Nonetheless, all of the scenarios run into a big problem: the myth is known to South American groups on the east side of the continent but not to those on the west side (which would be more consistent with trans-Pacific contact). I can think of only one other scenario. Given that the Americas were once inhabited by a population related to Aboriginal Australians and similar groups in Southeast Asia (Frost 2015), the myth may have originated in Asia more than 65,000 years ago and then spread in two directions: to Australia via Southeast Asia and to the Americas via the Bering Strait. But could a myth survive intact for that long?


Two other things leave me wondering. Why would the sky around the Southern Cross be seen as a large flightless bird? Gullberg et al. (2020) provide several pictures of that part of the sky and trace the outline of a bird on them. To my eyes, one could just as easily trace the outline of many other animals.

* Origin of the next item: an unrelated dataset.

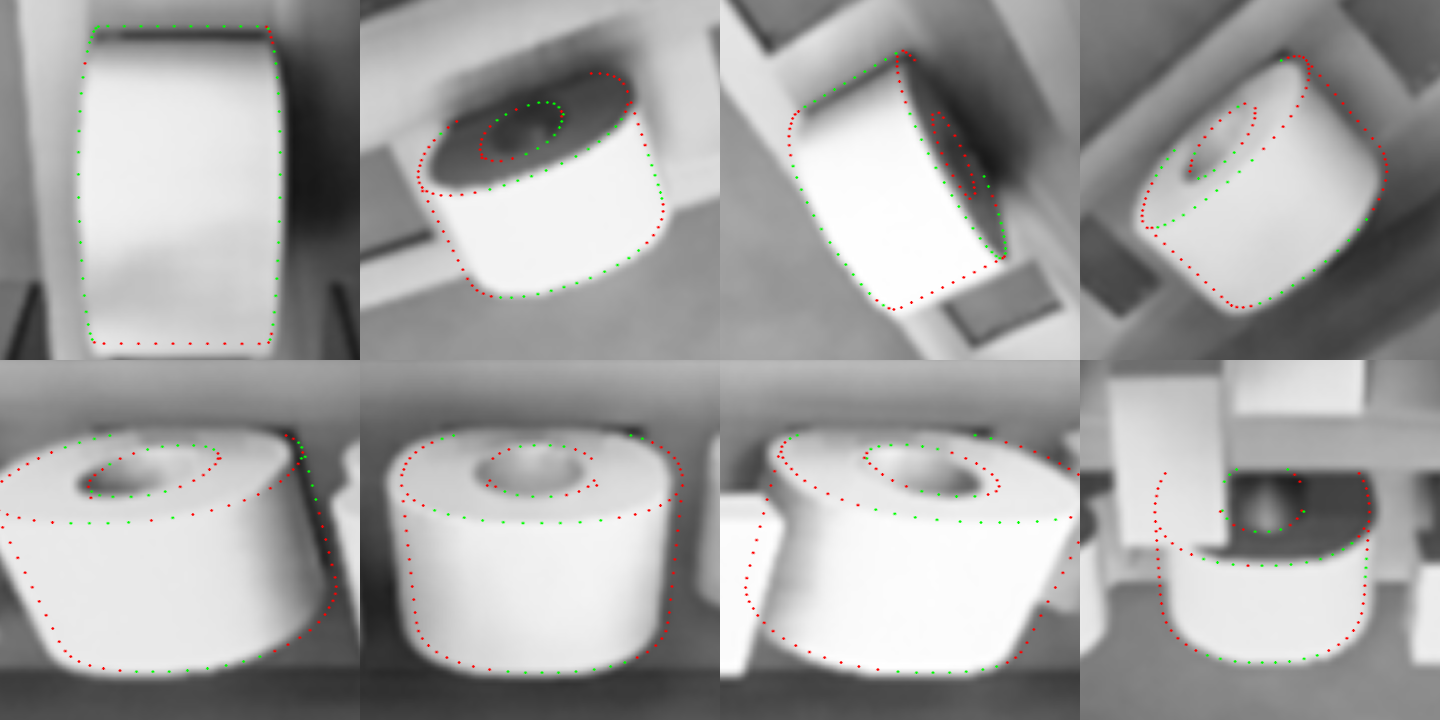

Finally, is this evidence, à la Von Däniken, of extraterrestrial contact? Keep in mind that the region of the Southern Cross includes the closest star system to ours. And if that system does have intelligent life, should we be reaching out to them and inviting them over? The last time around they didn’t leave a good impression.


Enough! I shouldn’t let myself get carried away. Extraordinary claims require extraordinary evidence, and a single myth hardly qualifies as extraordinary.





Fitzpatrick, S.M. and R. Callaghan. (2009). Examining dispersal mechanisms for the translocation of chicken (Gallus gallus) from Polynesia to South America. Journal of Archaeological Science 36(2): 214-223.


Frost, P. (2015). Guess who first came to America? Evo and Proud. August 1


Gullberg, S.R., D.W. Hamacher, A. Martin-Lopez, J. Mejuto, A.M. Munro, and W. Orchiston. (2020). A Cultural Comparison of the 'Dark Constellations' in the Milky Way. Journal of Astronomical History and Heritage 23(2): 390-404.


Jones, T.L., A.A. Storey, E.A. Matisoo-Smith, and J.M. Ramirez-Altamira (eds). (2011). Polynesians in America: Pre-Columbian Contacts with the New World. Rowman Altamira.